The difference between the groups' test results was 25 to 50 milliseconds on average, the researchers found, too brief to be detected in social interactions with an infant. However, they showed that this measurable delay could be accounted for by differences in the structure and organization of actively developing neurological circuits of a child's brain.
Efficiently shifting attention early in infancy is thought to be important for later social and cognitive development. Split-second delays, the researchers suggested, could be a precursor to such well known symptoms of autism as difficulty making eye contact or following a parent's pointing finger, problems that generally emerge after a child turns 1. Typically, autism spectrum disorder (ASD) is not diagnosed until after 3 or 4 years of age.
"This study ties a difference in reaction times to differences in the developing brain, which may shape the way babies take in and respond to their environment in more noticeable ways over time," said Alice Kau, Ph.D., of the Intellectual and Developmental Disabilities Branch of the Eunice Kennedy Shriver National Institute of Child Health and Human Development (NICHD), the institute that funded the research. "The brain's pathways for communication are forming rapidly in early infancy, and small differences at this stage could foretell greater difference at a later age."
First author Jed T. Elison, Ph.D., of the University of North Carolina at Chapel Hill (UNC) and California Institute of Technology, Pasadena, collaborated with senior author Joseph Piven, M.D., of UNC, and researchers from The Children's Hospital of Philadelphia and the University of Pennsylvania, Philadelphia; the University of Texas at Dallas; Washington University, St. Louis; the University of Washington, Seattle; the University of Utah, Salt Lake City; McGill University, Montreal; and the University of Alberta, Canada.
The study appears in the American Journal of Psychiatry
The research is part of the ongoing Infant Brain Imaging Study, which is supported through the NICHD's Autism Centers of Excellence Program.
To measure shifts in gaze and visual attention, the researchers used sophisticated eye tracking equipment to capture the precise timing of eye movements. The infants sat on their parent's laps and watched images appear on a computer monitor. The test procedure used in the study is known as the gap/overlap task. In one part of the test, an image would appear in the center of the screen to attract the infant's gaze, and would then disappear. After a brief delay, or gap, another image would appear at the edge of the screen.

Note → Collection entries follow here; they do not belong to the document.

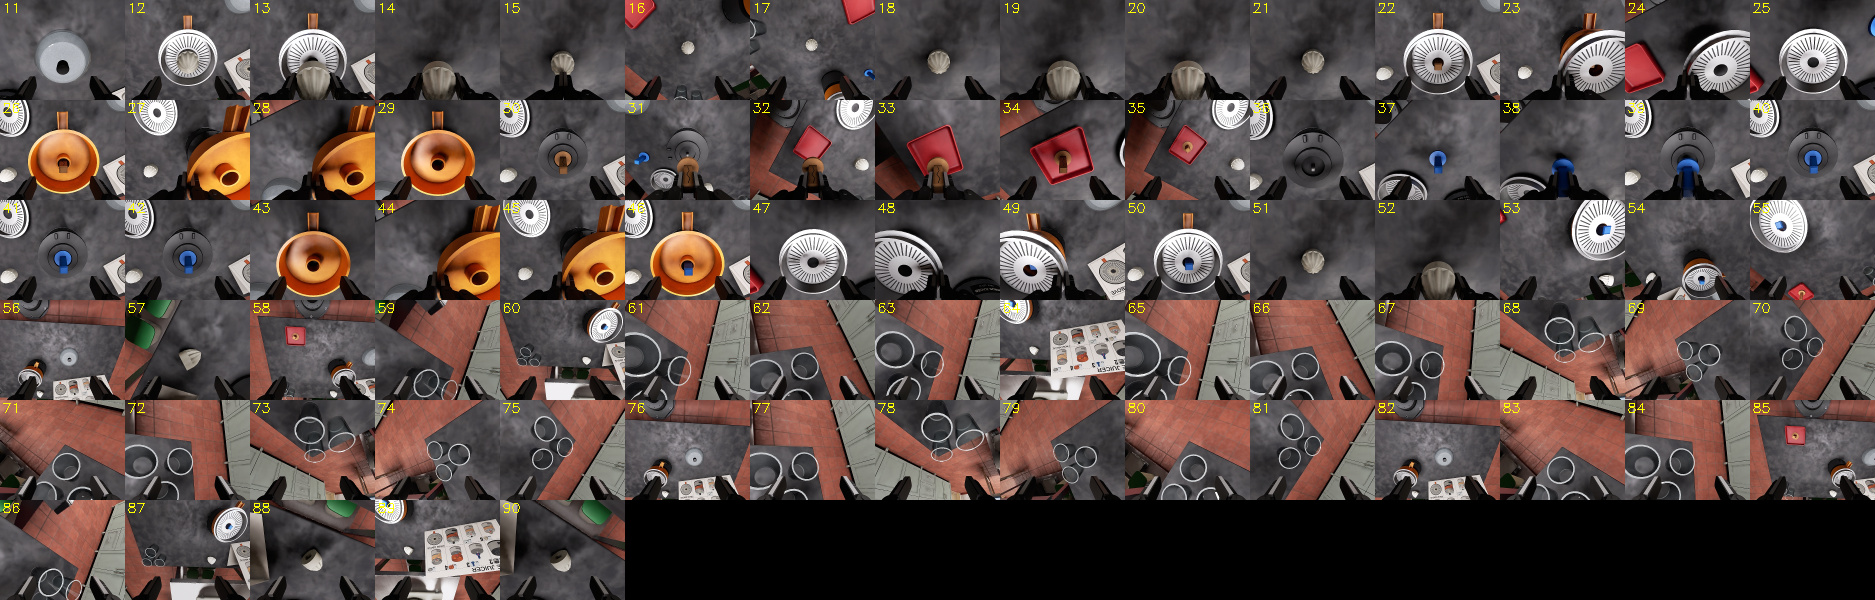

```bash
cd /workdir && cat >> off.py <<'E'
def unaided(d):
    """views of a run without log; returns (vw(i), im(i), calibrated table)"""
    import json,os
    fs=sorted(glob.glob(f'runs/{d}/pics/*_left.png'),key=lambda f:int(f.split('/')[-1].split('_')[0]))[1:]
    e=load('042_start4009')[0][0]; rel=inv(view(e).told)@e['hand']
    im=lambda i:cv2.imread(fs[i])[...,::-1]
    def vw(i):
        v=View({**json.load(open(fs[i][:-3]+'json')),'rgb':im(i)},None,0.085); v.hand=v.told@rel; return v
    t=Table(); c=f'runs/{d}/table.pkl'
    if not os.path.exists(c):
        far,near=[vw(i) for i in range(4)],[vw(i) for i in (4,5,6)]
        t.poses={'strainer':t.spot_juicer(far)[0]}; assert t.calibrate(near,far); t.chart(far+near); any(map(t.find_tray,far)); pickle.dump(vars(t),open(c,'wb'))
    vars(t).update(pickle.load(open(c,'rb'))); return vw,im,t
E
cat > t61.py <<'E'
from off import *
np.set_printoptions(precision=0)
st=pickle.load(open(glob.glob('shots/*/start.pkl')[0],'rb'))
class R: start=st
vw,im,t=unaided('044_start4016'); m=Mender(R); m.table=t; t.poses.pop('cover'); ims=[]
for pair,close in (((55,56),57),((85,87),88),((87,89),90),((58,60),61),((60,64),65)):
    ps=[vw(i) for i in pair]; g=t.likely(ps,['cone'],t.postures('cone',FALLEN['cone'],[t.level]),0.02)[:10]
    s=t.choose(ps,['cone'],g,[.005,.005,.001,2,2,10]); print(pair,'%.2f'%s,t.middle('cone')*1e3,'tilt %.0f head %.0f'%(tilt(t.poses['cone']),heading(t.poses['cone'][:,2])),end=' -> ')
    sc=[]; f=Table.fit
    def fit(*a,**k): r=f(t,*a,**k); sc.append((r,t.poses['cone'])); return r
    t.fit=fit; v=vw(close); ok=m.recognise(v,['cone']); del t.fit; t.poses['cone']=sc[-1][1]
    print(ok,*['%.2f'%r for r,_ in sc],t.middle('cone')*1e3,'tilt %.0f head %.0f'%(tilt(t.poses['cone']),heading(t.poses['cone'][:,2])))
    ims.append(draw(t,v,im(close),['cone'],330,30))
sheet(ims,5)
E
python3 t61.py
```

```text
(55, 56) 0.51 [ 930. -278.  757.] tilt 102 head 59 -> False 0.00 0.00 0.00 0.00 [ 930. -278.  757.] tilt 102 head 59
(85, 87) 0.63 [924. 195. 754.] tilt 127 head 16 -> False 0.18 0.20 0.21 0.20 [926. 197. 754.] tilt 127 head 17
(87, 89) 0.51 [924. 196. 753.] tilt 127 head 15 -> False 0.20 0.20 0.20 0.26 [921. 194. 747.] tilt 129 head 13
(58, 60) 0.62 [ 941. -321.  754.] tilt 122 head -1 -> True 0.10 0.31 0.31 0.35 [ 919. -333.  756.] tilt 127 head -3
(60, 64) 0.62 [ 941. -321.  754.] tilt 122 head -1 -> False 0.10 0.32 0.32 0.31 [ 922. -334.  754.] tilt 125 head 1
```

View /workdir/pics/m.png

In another part of the test, the central image remained on the screen, and an image appeared at the periphery of the screen. The researchers measured the time it took infants to initiate an eye movement to the image in the periphery. In addition to the eye tracking task, the 7-month-old infants took part in a type of magnetic resonance brain imaging called diffusion weighted imaging, which measures the organization of neural circuits in the brain.
Fifty-seven infants had an older sibling diagnosed with autism, and so were considered at higher risk for developing autism themselves. The study also included 40 infants who did not have an older sibling with autism and so were considered at low risk for developing autism. All of the children returned to the study facility after their second birthdays for clinical assessments. By this time, 16 of the high-risk children were classified as having ASD. Based on the classification during the clinical assessment visit, the researchers compared the brain imaging data and the eye tracking data collected at 7 months across three groups:
- Children with an older sibling with ASD who themselves were classified with ASD (high-risk positive)
- Children with an older sibling with ASD who were not classified with ASD (high-risk negative)
- Children who did not have an older sibling with ASD (low risk)
During the overlap condition of the eye tracking task, in which presentation of the central image overlapped with the appearance of the image at the edge of the screen, the researchers found a notable difference in the time it took for the high-risk positive infants to shift their gaze, compared to the other groups of infants.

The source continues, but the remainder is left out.